Species of flowering plant

Cistus albidus, the grey-leaved cistus, is a shrubby species of flowering plant in the family Cistaceae, with pink to purple flowers, native to south-western Europe and western north Africa.

==Description==
Cistus albidus grows up to 1 m tall. Its leaves are oblong to elliptical in shape, usually 2–5 cm long by 0.5–2 cm wide. They have three prominent veins and are densely covered with short hairs, producing a greyish-white appearance. The flowers are arranged in cymes of one to seven individual flowers, each 4–6 cm across with five purple to pink petals and five sepals.

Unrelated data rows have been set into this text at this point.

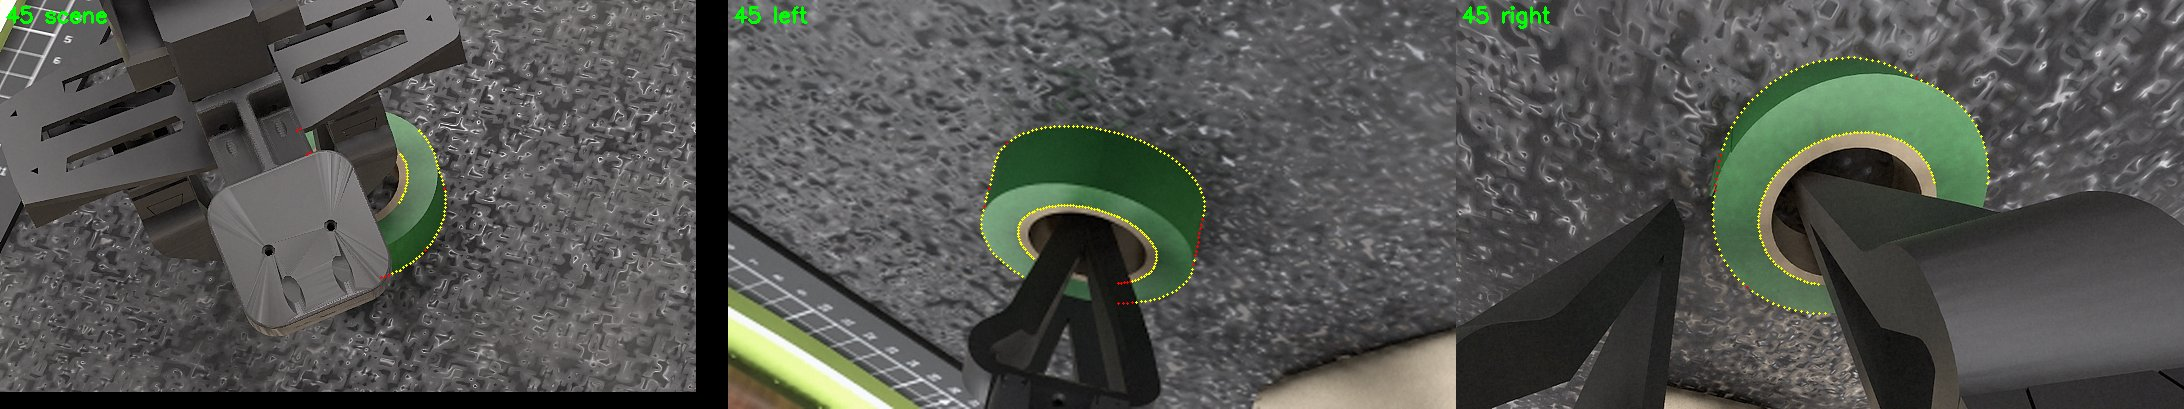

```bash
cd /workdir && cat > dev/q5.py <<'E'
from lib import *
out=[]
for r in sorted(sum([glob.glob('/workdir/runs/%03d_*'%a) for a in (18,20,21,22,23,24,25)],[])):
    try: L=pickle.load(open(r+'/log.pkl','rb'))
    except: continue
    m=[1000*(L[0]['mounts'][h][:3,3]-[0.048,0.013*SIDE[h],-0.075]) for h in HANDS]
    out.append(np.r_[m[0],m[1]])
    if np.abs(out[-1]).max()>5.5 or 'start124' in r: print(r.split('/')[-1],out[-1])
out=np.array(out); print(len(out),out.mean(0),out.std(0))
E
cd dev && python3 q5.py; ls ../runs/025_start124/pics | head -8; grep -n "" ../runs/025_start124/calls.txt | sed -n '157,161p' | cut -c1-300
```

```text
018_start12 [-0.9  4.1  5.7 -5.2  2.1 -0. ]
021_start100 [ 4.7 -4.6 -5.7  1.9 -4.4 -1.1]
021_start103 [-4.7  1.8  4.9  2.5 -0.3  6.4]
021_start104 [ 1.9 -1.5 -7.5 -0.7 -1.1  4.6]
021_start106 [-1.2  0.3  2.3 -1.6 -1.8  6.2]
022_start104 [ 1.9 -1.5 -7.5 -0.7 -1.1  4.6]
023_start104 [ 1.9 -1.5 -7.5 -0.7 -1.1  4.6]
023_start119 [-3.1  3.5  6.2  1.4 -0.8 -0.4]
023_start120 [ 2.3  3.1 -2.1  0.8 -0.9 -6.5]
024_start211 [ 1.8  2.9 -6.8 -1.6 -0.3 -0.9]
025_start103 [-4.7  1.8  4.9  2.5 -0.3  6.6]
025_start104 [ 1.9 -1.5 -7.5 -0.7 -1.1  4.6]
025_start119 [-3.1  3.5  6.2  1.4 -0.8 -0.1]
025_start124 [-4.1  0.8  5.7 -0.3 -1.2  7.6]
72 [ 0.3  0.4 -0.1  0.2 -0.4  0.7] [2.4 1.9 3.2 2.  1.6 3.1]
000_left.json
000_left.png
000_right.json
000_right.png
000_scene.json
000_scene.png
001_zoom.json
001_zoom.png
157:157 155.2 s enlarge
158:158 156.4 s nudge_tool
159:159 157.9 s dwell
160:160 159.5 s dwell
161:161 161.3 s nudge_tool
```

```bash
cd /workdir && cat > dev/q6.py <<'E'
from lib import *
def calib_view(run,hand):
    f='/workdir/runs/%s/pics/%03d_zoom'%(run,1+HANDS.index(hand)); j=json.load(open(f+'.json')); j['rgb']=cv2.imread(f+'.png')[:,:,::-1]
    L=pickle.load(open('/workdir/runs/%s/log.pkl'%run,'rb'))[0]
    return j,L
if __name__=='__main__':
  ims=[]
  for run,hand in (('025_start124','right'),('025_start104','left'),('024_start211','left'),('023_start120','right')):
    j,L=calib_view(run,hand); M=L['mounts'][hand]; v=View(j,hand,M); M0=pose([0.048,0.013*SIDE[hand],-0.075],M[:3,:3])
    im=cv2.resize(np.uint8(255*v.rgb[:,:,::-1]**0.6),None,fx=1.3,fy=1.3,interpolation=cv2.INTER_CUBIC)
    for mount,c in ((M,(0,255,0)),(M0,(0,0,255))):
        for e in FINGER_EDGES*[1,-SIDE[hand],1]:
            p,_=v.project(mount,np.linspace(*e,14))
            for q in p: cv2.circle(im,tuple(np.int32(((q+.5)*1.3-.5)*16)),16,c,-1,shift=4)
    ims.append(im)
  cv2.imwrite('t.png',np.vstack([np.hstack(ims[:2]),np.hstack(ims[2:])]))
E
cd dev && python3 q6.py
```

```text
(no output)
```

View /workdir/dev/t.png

==Taxonomy and phylogeny ==
Cistus albidus was first described by Carl Linnaeus in 1753 in Species Plantarum (p. 524). The specific epithet albidus means "whitish", referring to the leaves and shoots.

A 2011 molecular phylogenetic study placed C. albidus as the sister to Cistus creticus in the purple and pink flowered clade (PPC) of Cistus species. C. creticus is found largely in the eastern Mediterranean, and the distributions of the two species show little overlap. They are able to hybridize, producing the fertile hybrid C. × canescens.

The sister group to both species is C. heterophyllus.

==Distribution==
Cistus albidus is native to the west of Southern Europe and western North Africa, particularly around the Mediterranean, including Portugal, Spain, the Balearic Islands, France, Corsica, Italy, Sardinia, and Morocco.